Paulus melakukan ini dalam 2 Korintus 1:8-9, katanya, “Sebab kami mau, saudara-saudara, supaya kamu tahu akan penderitaan yang kami alami di Asia Kecil. Beban yang ditanggungkan atas kami adalah begitu besar dan begitu berat, sehingga kami telah putus asa juga akan hidup kami. Bahkan kami merasa, seolah-olah kami telah dijatuhi hukuman mati. Tetapi hal itu terjadi, supaya kami jangan menaruh kepercayaan pada diri kami sendiri, tetapi hanya kepada Allah yang membangkitkan orang-orang mati.”
Saya telah mendengar ribuan cerita tentang orang-orang yang mengenal Yesus melalui rasa sakit mereka, yang hidupnya diubahkan secara total dalam proses ibadah mereka menghadapi rasa sakit mereka. Saya dapat mengatakan kepada mereka, sama seperti yang Paulus katakan dalam 2 Korintus 7:9, “Namun sekarang aku bersukacita, bukan karena kamu telah berdukacita, melainkan karena dukacitamu membuat kamu bertobat.”
Ketika Anda mengalami luka, itu bukan waktunya untuk lari dari Allah. Sebaliknya, itu kesempatan buat Anda untuk mendekatkan diri kepada Allah, lebih yakin dan percaya kepada-Nya, lebih menyembah-Nya, dan—pada akhirnya—lebih mengenal dan lebih mengasihi-Nya.
Renungkan hal ini:
- Siapakah orang pertama yang Anda tuju ketika Anda kesakitan? Di titik manakah Anda biasanya datang kepada Allah untuk meminta pertolongan-Nya?

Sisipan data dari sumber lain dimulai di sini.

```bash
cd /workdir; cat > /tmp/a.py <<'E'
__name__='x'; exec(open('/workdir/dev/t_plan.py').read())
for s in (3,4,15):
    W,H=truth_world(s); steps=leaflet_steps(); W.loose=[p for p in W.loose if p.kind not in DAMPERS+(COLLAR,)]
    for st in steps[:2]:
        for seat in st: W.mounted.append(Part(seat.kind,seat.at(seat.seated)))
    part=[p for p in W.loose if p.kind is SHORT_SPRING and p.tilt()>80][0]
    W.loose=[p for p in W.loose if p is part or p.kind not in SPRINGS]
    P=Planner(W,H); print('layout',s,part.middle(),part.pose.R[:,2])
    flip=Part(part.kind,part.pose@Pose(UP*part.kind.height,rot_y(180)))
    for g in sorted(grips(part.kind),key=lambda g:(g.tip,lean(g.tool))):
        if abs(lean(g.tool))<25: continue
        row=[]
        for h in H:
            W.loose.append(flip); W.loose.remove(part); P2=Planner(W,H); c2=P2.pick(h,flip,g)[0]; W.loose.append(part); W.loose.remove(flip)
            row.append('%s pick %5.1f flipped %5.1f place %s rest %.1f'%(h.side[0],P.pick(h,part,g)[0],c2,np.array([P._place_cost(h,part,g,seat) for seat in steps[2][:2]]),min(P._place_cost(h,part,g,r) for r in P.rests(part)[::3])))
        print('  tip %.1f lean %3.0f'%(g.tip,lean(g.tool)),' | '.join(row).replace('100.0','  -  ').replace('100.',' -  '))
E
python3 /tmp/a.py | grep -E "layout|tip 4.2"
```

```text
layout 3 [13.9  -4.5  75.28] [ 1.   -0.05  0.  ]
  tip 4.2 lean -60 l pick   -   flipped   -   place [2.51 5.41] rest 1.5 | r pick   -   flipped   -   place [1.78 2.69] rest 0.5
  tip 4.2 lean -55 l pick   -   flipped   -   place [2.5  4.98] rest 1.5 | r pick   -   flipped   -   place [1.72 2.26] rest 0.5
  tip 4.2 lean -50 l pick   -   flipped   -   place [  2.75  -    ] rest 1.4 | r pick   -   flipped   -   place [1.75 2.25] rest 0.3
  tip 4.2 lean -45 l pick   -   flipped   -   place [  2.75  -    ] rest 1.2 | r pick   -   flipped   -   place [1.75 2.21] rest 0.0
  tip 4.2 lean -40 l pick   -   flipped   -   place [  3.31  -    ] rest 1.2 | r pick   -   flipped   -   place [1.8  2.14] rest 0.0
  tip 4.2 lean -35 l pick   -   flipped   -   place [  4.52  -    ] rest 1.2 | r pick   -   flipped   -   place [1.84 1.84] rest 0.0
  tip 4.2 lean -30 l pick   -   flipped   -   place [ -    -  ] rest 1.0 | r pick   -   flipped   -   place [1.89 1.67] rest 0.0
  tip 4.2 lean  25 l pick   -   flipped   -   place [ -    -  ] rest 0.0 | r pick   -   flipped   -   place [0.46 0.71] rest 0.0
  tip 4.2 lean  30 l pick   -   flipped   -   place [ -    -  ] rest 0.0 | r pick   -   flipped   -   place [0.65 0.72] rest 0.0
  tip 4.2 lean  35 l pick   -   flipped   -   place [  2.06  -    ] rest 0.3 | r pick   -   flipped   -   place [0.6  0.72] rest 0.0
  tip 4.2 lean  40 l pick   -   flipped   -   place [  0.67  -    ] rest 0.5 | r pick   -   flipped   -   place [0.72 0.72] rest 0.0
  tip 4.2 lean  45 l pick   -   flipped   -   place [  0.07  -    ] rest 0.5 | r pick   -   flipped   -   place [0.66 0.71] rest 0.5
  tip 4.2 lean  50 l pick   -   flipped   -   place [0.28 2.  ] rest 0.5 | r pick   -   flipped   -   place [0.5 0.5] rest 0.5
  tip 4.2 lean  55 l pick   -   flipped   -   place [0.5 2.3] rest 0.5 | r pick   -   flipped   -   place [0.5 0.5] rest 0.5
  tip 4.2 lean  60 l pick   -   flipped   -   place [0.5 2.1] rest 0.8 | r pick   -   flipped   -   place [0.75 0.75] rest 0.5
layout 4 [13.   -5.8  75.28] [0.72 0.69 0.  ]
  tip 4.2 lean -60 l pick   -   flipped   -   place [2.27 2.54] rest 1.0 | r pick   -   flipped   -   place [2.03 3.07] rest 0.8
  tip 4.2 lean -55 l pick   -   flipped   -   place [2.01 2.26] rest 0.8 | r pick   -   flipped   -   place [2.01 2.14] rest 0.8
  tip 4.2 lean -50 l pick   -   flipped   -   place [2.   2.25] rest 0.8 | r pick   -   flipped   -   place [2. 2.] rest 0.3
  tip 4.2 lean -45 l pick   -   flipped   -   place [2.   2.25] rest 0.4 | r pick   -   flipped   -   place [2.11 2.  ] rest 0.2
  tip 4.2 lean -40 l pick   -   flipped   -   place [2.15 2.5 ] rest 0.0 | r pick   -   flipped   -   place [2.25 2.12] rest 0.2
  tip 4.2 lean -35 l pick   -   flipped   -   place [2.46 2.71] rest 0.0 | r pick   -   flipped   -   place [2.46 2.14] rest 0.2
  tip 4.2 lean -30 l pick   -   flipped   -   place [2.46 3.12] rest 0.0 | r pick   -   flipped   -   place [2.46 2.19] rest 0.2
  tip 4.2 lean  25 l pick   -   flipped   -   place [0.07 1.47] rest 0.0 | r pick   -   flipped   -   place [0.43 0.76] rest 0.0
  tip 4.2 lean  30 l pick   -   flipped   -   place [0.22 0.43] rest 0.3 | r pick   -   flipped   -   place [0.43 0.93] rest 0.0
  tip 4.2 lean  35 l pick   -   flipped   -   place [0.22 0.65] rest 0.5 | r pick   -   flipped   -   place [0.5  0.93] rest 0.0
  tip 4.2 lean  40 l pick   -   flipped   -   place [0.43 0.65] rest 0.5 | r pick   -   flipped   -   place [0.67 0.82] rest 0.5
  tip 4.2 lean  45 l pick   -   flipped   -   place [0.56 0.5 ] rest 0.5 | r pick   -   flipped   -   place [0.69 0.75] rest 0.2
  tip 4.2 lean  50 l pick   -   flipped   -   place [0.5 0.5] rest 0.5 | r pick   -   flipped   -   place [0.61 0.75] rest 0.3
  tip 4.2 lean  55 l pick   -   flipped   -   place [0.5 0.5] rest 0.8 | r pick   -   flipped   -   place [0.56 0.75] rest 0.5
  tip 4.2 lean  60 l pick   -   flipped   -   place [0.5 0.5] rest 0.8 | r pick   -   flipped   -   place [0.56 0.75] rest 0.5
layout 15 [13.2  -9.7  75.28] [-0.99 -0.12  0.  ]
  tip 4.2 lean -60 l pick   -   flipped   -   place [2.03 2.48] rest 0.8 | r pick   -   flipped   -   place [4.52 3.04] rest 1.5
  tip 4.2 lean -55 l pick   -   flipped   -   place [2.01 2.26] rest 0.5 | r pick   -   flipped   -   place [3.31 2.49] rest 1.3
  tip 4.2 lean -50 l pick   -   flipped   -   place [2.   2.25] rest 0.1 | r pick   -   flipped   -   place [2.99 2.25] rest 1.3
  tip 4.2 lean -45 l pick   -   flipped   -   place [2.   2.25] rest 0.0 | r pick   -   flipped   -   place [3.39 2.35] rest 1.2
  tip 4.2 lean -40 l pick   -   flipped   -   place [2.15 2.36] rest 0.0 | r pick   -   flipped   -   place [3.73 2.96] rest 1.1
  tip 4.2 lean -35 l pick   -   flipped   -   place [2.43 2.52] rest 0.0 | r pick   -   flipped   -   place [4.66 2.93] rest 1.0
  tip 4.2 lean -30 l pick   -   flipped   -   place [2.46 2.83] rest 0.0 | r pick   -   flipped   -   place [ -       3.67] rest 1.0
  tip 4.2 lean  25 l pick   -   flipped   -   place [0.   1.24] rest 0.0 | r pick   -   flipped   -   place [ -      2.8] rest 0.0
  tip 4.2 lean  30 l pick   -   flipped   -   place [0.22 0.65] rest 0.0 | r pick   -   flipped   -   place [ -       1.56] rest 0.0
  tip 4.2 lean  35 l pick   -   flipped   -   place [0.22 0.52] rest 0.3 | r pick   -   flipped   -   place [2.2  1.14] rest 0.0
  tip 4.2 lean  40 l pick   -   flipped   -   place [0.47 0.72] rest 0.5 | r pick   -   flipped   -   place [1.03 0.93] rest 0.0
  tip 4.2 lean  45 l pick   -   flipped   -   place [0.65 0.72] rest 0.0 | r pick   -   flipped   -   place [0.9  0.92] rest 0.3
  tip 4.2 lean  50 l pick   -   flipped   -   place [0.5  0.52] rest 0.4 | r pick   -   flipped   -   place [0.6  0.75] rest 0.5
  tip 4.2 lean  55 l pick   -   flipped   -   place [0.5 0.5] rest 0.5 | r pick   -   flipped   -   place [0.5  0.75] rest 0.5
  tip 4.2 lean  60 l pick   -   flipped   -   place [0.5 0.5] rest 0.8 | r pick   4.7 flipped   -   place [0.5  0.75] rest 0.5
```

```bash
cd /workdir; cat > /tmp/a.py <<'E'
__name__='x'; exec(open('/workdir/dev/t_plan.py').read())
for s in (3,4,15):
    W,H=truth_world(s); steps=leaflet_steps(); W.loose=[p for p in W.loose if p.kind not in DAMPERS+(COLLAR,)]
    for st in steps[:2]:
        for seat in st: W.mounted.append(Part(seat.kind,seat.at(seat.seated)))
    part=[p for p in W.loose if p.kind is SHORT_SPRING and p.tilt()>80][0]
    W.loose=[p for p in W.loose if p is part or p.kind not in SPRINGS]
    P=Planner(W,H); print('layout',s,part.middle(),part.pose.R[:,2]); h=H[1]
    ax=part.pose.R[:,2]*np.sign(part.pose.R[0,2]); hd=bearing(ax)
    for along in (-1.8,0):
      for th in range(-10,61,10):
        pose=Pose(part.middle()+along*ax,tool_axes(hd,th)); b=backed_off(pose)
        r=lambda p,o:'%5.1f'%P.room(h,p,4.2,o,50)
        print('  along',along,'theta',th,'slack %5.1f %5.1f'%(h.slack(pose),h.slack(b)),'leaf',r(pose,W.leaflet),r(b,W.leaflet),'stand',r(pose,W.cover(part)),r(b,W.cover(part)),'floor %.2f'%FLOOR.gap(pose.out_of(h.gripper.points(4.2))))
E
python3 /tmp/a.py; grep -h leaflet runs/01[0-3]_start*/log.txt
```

- Ketika Anda kesakitan, bisakah Anda beribadah, menyembah Allah dengan kekuatan Anda sendiri? Mengapa atau mengapa tidak?
- Membawa semua rasa sakit Anda— keluhan, kesedihan, atau rasa frustrasi Anda—bisa menjadi sebuah tindakan ibadah. Bagaimana perasaan Anda akan kebenaran ini?
Bacaan Alkitab Setahun :
Yosua 4-6; Lukas 1:1-20
Dalam masa-masa kedukaan, yang membuat Anda terus bertahan menjalani hari-hari yang menyakitkan itu ialah dengan menyembah Allah dan lebih dekat dengan-Nya.